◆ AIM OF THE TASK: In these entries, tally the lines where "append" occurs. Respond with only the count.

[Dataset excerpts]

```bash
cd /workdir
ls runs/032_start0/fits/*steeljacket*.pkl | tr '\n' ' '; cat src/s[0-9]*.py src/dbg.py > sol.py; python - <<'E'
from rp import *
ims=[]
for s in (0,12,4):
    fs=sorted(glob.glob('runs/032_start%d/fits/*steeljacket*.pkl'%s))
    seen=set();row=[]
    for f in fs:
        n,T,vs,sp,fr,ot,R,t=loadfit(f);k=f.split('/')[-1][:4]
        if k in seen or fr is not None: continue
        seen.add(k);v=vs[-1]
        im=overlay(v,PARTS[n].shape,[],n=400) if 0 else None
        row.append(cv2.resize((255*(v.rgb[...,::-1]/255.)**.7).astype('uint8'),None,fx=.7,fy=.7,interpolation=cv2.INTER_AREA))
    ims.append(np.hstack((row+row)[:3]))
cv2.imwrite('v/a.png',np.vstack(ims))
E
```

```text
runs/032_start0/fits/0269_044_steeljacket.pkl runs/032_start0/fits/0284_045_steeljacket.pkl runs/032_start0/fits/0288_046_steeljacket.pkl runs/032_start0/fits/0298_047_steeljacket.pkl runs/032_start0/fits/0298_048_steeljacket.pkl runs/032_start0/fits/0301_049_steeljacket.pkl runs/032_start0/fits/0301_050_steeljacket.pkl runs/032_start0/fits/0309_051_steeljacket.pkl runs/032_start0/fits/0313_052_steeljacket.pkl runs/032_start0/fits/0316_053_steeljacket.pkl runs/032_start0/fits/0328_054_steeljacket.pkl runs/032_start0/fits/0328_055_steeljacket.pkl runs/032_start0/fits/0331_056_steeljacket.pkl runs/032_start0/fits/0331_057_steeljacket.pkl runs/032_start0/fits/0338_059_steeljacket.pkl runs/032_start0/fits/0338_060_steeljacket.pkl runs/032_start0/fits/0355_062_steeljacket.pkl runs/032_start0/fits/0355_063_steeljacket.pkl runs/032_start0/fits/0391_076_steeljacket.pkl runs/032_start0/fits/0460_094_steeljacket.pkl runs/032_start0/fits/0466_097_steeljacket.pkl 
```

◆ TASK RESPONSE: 2